Bilgi dileyenindir. Bin yıl ömrü olsa vazgeçmez, aramaktan. İlme doymaz. ‘’Sevgili ol da, sevgiliyi gör yani sevgiliyi tat; gönül ol da, dostu gör; cennette bile olsam seni özlerim; ellerinle yüzünü kapamışsın, elini aç ta göster bana yüzünü …’’
Ameli Salih; yüce yaratılmış olduğumuzun ispatıdır, tezahürüdür. Ameli Salih olmayanın; idraki, aklı, vicdanı yoktur. O hayvan gibidir. Yüce Allah tarafından yaratıldığın için şereflisin. ‘’Elhamdülillah, veren alan Allah’ım var. Akıl, idrak ve vicdanım var. Verdi, var oldum; aldı; varlığım kalmadı, aziz ve izzetli oldum.’’ İzzet, şeref, Allah’ tandır. Bunu Allah’ tan bilmezsen o kahren, cebren seni şerefli kılar.

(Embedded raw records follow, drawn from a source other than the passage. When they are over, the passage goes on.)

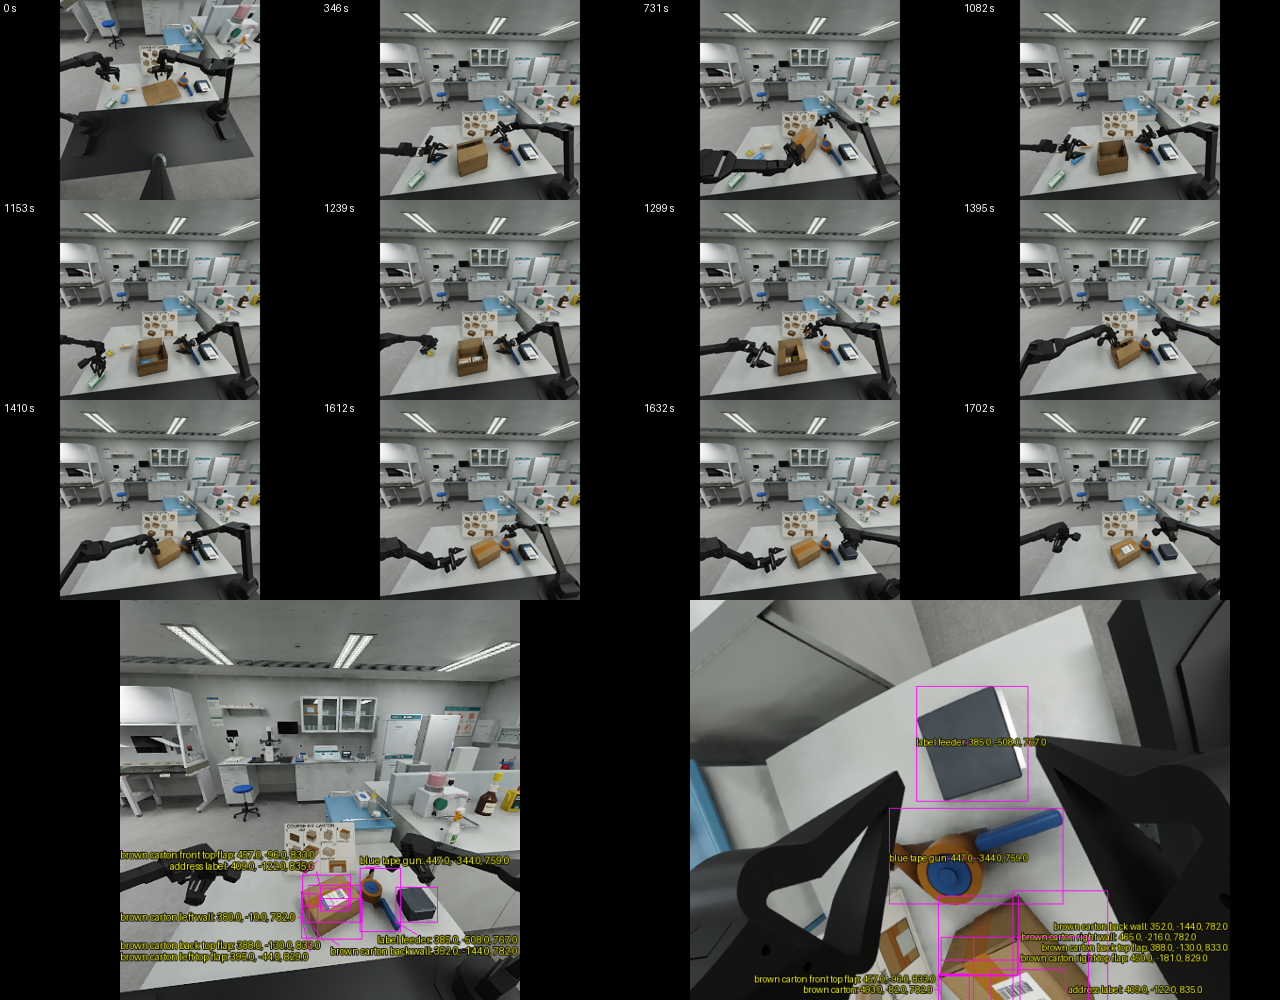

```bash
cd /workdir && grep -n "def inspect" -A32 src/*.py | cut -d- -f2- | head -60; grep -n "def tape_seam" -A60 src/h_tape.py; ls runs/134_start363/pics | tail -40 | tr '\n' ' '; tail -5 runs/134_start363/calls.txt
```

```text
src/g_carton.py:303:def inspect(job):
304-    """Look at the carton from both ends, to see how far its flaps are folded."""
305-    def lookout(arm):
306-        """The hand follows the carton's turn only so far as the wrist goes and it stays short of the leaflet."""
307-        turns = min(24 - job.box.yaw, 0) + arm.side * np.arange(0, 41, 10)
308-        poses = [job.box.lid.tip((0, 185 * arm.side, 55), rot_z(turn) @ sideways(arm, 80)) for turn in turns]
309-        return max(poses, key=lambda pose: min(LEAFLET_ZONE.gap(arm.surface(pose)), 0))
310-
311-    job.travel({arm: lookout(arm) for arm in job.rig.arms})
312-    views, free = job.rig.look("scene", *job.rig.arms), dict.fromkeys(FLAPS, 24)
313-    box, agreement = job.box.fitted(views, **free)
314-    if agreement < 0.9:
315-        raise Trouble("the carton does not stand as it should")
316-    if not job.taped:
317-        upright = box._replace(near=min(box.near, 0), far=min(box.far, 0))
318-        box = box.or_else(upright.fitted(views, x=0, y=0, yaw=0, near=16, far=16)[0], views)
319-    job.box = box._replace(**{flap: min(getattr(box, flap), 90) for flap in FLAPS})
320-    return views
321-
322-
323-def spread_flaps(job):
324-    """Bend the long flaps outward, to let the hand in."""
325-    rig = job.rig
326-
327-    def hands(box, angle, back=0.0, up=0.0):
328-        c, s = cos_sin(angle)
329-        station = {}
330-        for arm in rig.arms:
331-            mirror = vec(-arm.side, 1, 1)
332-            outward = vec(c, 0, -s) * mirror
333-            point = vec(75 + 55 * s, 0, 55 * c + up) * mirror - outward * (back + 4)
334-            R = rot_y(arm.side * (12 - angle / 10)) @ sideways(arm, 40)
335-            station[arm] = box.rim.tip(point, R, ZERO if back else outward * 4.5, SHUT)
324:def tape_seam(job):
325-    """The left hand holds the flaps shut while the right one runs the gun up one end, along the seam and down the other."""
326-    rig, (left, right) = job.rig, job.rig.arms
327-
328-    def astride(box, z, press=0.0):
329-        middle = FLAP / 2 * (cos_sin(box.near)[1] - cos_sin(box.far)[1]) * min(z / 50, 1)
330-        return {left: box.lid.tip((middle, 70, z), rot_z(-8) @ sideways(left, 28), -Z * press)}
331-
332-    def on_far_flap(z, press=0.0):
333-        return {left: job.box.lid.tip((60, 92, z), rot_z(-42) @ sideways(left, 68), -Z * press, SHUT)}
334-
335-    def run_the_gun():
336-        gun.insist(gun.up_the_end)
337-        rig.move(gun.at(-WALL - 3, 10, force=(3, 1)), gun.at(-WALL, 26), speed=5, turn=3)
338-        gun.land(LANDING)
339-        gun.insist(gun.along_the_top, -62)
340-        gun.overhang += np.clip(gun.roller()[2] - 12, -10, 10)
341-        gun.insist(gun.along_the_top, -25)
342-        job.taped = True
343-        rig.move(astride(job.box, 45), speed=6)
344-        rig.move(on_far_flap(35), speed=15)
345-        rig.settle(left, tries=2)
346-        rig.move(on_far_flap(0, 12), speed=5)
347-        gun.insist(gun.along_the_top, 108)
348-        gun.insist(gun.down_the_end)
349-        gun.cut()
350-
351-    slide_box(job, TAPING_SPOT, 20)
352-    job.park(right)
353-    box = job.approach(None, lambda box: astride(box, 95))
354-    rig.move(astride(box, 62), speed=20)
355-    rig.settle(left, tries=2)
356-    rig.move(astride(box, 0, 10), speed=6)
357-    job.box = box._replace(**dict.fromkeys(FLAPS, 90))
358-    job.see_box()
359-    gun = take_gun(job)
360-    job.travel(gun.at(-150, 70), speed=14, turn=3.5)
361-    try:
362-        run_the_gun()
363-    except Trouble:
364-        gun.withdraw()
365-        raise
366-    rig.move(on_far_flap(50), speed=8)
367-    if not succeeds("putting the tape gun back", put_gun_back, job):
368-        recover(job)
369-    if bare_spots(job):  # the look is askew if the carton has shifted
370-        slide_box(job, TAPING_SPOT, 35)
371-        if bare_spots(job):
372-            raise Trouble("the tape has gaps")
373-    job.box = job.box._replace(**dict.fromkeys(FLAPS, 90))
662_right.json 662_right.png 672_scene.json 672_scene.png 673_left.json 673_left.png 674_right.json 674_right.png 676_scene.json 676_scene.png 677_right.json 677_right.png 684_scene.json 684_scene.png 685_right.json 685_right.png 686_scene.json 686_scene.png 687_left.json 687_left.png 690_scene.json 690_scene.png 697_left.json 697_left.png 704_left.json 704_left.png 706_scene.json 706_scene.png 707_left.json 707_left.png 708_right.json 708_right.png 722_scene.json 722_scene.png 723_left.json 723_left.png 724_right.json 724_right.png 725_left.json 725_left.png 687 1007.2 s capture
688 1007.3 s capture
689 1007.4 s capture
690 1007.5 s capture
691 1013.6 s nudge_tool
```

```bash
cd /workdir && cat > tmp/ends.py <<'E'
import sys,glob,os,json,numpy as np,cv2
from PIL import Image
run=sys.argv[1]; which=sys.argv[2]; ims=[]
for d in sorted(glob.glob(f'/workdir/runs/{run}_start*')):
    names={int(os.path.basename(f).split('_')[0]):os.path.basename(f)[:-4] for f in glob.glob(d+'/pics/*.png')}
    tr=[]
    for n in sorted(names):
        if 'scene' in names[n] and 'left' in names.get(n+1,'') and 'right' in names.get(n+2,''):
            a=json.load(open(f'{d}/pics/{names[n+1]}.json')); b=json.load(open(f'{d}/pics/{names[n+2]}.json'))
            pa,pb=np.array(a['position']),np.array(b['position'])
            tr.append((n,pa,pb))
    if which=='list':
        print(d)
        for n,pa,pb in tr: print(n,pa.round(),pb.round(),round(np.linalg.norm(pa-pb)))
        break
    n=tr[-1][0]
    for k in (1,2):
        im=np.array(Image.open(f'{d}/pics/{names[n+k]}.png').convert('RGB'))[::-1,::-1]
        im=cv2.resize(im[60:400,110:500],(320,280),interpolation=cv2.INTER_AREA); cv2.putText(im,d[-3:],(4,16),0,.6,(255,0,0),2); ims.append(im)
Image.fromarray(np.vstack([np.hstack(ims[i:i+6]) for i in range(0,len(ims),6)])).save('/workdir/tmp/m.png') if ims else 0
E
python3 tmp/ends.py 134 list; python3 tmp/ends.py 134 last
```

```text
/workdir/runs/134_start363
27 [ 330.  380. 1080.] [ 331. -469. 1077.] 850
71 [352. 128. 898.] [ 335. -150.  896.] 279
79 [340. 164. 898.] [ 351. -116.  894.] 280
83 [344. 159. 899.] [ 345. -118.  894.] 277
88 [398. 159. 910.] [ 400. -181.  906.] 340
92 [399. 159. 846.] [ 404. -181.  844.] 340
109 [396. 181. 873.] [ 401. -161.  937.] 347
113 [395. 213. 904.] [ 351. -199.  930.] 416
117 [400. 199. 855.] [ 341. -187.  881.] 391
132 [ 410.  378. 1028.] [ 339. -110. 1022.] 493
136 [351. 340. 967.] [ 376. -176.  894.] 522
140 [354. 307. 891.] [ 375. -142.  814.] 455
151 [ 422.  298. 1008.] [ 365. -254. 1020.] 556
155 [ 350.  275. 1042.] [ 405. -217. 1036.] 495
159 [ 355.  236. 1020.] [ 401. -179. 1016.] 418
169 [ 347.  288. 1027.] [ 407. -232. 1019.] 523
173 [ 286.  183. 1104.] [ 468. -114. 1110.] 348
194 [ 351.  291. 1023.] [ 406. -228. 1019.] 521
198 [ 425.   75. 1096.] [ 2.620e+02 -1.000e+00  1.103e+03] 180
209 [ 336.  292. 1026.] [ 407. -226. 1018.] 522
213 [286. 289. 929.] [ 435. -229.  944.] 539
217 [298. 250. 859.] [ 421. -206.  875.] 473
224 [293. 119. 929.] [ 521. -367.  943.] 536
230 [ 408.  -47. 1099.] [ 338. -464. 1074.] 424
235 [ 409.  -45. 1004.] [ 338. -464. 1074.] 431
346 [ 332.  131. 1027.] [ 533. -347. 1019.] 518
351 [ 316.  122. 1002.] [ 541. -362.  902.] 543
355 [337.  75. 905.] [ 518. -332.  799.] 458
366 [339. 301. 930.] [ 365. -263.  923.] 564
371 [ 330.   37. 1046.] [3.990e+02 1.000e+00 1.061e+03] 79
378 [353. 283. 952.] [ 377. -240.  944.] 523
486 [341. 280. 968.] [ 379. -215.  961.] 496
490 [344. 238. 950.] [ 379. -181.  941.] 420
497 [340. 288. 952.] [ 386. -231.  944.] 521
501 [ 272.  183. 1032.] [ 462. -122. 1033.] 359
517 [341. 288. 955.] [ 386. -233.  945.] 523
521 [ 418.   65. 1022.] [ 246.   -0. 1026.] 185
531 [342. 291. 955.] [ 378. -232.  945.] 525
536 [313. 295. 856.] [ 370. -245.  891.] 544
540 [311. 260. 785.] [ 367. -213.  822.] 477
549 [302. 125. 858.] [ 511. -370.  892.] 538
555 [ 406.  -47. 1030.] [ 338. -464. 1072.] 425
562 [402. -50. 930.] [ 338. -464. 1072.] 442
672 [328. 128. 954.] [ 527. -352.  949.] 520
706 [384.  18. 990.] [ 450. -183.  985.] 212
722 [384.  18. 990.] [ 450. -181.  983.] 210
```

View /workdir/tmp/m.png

O seni, yeryüzüne halife olarak yaratmıştır. Celali tecelli; ilahi darbe; kahır, cebr, intikam, azap ve gazaba vesile olan ilahi tecelliler; afet ve felaket getiren ilahi irade; tüm bu tecelliler, halkın Hak karşısında eğilmesini, bencillikten ve benlik davasından vazgeçmesini sağlar; bir terbiye vasıtasıdır.
Marifete, Nuri ilim dendiği gibi; anlayışsız kalbe de, zulmeti cehalet denir. Yıllarca dünyevi ilimleri tahsil etmiş olsa, hatta profesör bile olsa, gerçekleri idrak etme yeteneğinden uzak bulunan gönüller böyledir.